James shook his head, a drowsy smile pulling at his lips. "He won't." He rubbed the back of his neck and studied Remus with a weary, slow gaze. "He'll want to see you. Go in."

Remus nodded, once, then let go of James to clap him on the shoulder, because he looked like he needed it and because James and Sirius were two sides of the same coin, so what was James supposed to do when they wouldn't stop landing one way up? He waited until James had passed down the stairs to turn back around.  

"Padfoot." He said as he walked into Sirius' room, closing the door behind him to stare at where Sirius lay, sprawled out across the faded carpet, one tanned, bare leg free from the thin blanket that curled around him. A chipped mug of untouched coffee rested on the floorboards next to him. "Did you know it's nearly noon?"

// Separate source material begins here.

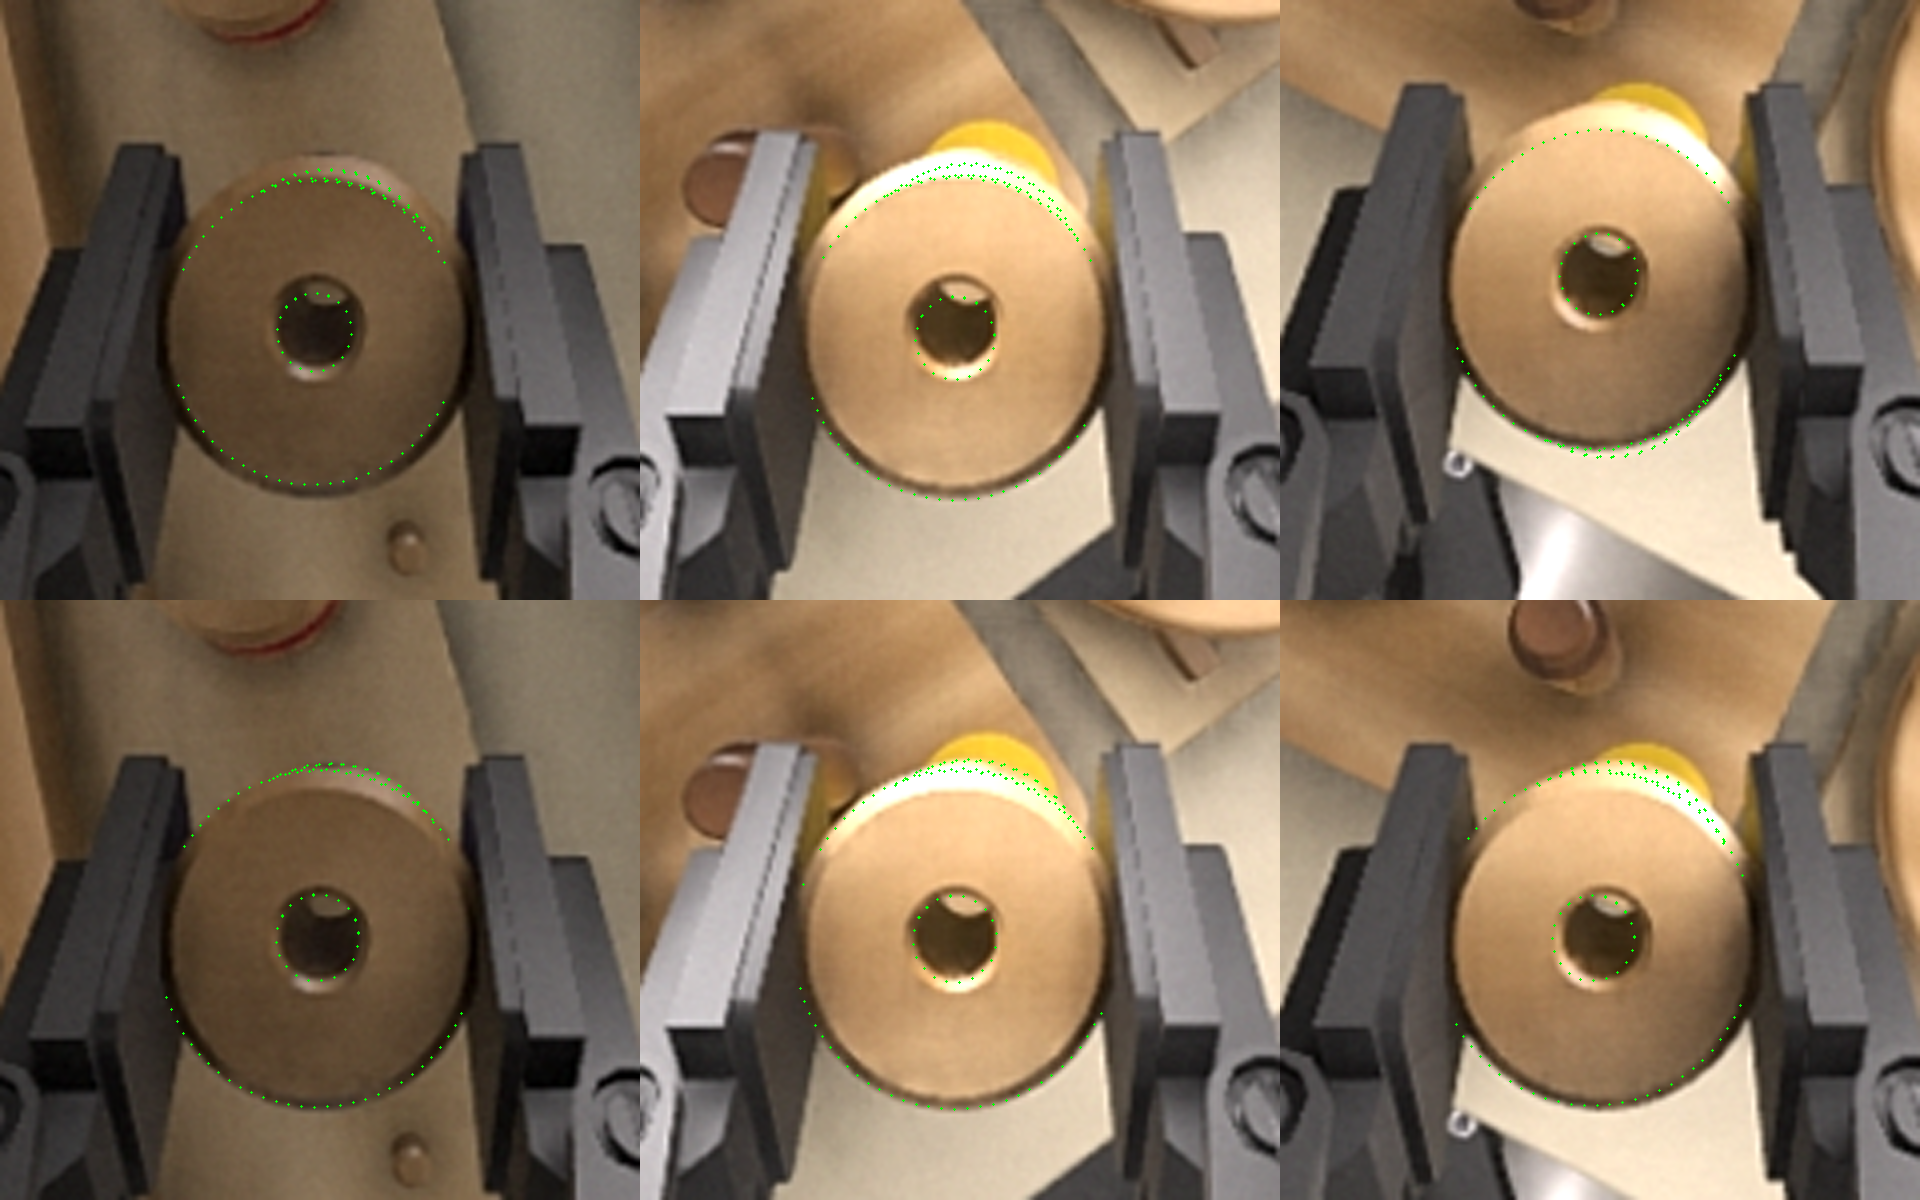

Sirius did not stir, but his eyes did flicker open. Smoke hung in the air, his lit cigarette still sitting between his fingers as he lifted it to his mouth. It was a habit that, just like Remus, he'd sworn to break time and time again. "Mm."

"You're missing all the sun."

"I'll survive."

"You say that now, but you just wait until you're as pale and monstrous as me. It's not an easy life, being a recluse." Remus shoved his hands in his pockets to frown down at him. He couldn't let Sirius go back to this strange shadow of himself, not again. 

Sharp, quick, Sirius' head lifted from the carpet and he anchored a cutting glare upon Remus, his mouth twisting. "Don't ever call yourself monstrous, Remus John Lupin, or I'll jinx you to hell and back."

"A coherent sentence." Remus remarked as he neared. "That's an improvement."

There was a flutter of muscle in Sirius' jaw, the dying ember of his anger, before he sighed and propped himself up onto his elbows to drop his cigarette into his cold cup of coffee. "Lie down."

Smiling, Remus dropped down to settle next to him on the scratchy rug, and rolled onto his side to take him in, as he should be taken in, silken and holy in the thin, afternoon light, black hair scraped back by restless, beautiful, gold-ringed hands. 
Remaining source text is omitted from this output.